BRITISH cinema continues its fascination with adapting Ian McEwan novels, following this year’s romance drama On Chesil Beach, with this moral drama based on his 2014 book of the same name.

The incomparable Emma Thompson plays Fiona, a High Court judge specialising in family law who takes on some of the most challenging cases the system can conjure up.

One day she finds herself going against her usual approach of never getting emotionally involved by visiting the hospital bedside of 17-year-old Adam (Dunkirk’s Fionn Whitehead), who has leukaemia.

In keeping true to his faith as a Jehovah’s Witness and the likewise beliefs of his fraught parents (Ben Chaplin and Eileen Walsh), Adam is refusing a blood transfusion he desperately needs. Should she rule that the hospital force treatment on him? Or should she respect his wishes, most likely leading to his death?

It feels more like a two-part BBC drama than anything necessarily cinematic. However, working from a script by McEwan himself, director Richard Eyre (Iris, Notes on a Scandal) delivers a solidly compelling drama that melds together the sombre and the stirring, while also posing some harsh and fascinating moral conundrums for us to wrangle with right alongside the central character.

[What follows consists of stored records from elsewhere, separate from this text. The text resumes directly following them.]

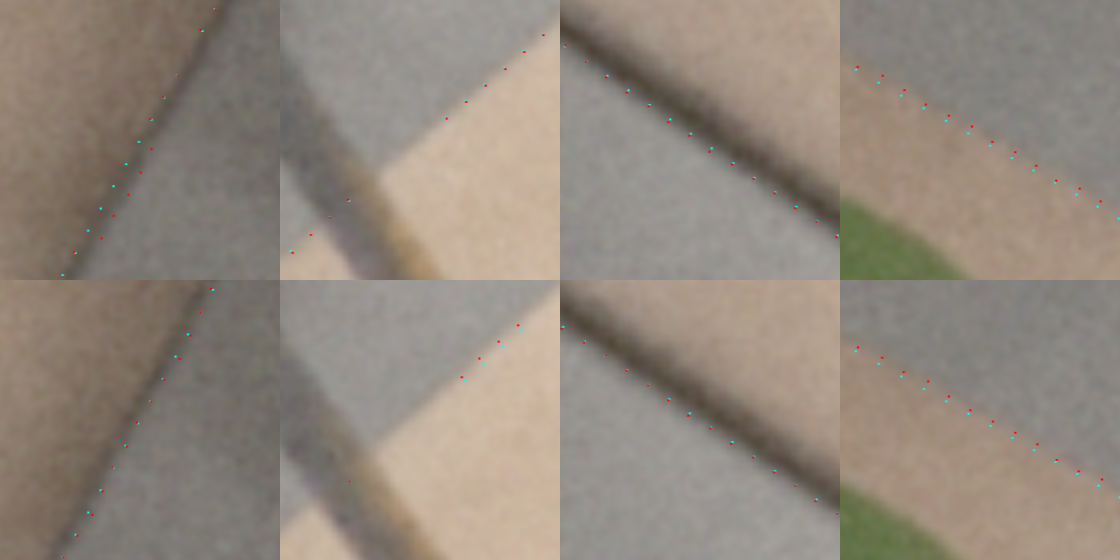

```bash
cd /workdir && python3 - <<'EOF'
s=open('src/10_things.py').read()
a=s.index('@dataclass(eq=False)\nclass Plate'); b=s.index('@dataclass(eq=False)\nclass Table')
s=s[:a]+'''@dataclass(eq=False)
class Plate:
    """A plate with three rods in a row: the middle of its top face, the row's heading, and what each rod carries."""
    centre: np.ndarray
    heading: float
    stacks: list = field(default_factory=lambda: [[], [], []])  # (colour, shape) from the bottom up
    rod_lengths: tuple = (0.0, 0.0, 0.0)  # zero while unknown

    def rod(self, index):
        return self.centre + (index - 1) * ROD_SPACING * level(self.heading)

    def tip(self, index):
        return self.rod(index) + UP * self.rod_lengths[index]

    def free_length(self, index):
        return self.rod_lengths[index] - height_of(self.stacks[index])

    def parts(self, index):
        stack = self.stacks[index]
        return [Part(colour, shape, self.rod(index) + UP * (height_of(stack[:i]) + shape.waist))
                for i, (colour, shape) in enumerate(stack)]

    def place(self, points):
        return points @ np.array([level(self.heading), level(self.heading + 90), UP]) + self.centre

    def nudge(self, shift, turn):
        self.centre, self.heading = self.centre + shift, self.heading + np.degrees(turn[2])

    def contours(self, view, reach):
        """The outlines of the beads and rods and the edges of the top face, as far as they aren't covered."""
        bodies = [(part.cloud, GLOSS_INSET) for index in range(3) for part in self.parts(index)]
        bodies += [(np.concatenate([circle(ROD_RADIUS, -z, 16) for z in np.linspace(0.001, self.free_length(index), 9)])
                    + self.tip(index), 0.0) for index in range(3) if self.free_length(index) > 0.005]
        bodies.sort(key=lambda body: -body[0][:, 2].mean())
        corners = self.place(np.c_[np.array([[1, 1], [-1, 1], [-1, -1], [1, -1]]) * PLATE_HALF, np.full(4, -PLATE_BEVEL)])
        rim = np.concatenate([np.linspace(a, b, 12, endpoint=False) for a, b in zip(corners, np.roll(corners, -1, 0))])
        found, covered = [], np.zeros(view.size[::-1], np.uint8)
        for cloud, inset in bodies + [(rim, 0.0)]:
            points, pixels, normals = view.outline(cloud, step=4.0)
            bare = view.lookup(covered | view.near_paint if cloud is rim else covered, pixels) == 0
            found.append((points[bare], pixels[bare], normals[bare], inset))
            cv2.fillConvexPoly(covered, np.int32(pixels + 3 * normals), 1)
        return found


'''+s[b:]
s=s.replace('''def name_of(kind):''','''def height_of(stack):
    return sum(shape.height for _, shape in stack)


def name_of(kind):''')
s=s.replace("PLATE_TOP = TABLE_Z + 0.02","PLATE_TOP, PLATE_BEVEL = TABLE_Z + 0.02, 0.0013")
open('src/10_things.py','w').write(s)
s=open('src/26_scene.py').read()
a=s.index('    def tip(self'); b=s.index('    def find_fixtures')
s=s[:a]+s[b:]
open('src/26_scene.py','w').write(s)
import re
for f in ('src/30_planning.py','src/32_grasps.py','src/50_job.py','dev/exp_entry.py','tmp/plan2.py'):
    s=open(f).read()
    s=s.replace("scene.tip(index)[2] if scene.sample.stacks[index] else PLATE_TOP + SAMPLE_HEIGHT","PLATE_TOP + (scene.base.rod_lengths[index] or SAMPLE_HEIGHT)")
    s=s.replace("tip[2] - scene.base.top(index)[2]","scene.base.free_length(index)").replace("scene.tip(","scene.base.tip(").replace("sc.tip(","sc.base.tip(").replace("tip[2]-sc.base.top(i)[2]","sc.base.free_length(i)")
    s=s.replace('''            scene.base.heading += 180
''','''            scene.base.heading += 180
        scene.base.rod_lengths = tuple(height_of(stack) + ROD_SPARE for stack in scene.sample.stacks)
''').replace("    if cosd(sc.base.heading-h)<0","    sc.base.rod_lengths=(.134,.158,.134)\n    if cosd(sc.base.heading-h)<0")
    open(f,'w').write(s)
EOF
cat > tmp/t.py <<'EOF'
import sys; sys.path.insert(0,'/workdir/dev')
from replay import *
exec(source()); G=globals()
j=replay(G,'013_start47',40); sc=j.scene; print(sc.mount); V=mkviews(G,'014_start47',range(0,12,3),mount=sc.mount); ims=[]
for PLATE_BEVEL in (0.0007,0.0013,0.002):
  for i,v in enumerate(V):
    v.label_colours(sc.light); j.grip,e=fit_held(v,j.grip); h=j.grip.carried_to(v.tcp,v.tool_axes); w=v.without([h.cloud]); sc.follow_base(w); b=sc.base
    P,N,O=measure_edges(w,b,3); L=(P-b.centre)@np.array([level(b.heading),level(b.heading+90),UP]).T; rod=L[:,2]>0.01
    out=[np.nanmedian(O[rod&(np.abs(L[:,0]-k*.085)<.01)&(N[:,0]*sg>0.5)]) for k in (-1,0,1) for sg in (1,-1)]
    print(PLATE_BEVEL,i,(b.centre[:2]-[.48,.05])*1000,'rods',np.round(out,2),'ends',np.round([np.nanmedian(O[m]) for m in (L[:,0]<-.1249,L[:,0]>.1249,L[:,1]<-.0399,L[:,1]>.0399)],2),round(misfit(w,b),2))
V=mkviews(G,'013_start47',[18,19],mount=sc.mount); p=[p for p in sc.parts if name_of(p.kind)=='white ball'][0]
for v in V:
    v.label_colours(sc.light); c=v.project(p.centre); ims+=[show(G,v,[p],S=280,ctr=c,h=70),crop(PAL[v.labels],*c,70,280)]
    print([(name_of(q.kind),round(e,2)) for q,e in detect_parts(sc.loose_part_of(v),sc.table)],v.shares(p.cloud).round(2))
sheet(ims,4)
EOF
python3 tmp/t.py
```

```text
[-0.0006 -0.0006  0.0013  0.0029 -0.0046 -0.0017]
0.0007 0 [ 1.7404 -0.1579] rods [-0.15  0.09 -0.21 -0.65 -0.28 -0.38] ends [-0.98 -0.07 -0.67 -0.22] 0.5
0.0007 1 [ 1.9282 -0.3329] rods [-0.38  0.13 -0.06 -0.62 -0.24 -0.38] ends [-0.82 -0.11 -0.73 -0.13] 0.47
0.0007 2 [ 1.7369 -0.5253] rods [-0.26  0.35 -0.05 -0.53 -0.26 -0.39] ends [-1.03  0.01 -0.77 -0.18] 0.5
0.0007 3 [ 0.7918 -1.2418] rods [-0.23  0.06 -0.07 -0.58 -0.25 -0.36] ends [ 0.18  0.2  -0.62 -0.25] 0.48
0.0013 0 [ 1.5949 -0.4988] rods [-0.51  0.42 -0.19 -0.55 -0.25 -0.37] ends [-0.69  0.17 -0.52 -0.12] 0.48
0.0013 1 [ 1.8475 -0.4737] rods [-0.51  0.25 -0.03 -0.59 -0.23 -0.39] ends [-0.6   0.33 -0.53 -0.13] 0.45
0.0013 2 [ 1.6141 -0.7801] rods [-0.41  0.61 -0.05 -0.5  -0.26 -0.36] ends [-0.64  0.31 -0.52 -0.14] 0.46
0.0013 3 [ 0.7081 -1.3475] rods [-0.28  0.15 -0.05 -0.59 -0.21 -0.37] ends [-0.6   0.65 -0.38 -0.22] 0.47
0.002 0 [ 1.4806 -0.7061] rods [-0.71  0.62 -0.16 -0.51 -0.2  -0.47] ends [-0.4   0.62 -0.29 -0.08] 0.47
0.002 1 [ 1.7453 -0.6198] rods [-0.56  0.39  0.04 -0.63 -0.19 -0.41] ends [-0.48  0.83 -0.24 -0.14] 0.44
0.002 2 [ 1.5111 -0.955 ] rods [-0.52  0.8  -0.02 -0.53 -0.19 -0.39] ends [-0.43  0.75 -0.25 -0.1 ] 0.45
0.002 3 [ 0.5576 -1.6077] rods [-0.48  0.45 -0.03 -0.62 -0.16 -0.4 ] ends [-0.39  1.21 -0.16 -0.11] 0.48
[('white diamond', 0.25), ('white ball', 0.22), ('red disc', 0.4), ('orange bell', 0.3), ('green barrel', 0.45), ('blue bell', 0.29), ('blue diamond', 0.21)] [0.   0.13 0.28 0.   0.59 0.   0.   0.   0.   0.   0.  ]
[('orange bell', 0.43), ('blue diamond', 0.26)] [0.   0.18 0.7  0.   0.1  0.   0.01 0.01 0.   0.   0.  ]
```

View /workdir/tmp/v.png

It’s intriguing to see how the drama unfolds as Fiona gets involved on a personal level she never usually goes near and how it ripples throughout her life.

Chiefly this includes her already crumbling marriage to academic American husband Jack (a subtly affecting Stanley Tucci). The film is often at its strongest when dealing with the fallout of their marital issues which feeds into and compounds Fiona’s increasingly difficult position of legal power.

Straight away we get that feeling that her bottling up the effect of all these decisions proves emotionally overwhelming in a rather devastating sequence in which Thompson gets to show off just why she’s one of the finest acting talents working today.

She’s rarely off-screen throughout and carries on her shoulders a narrative that, despite sometimes skating off into unnecessarily protracted melodrama, has a lingering power.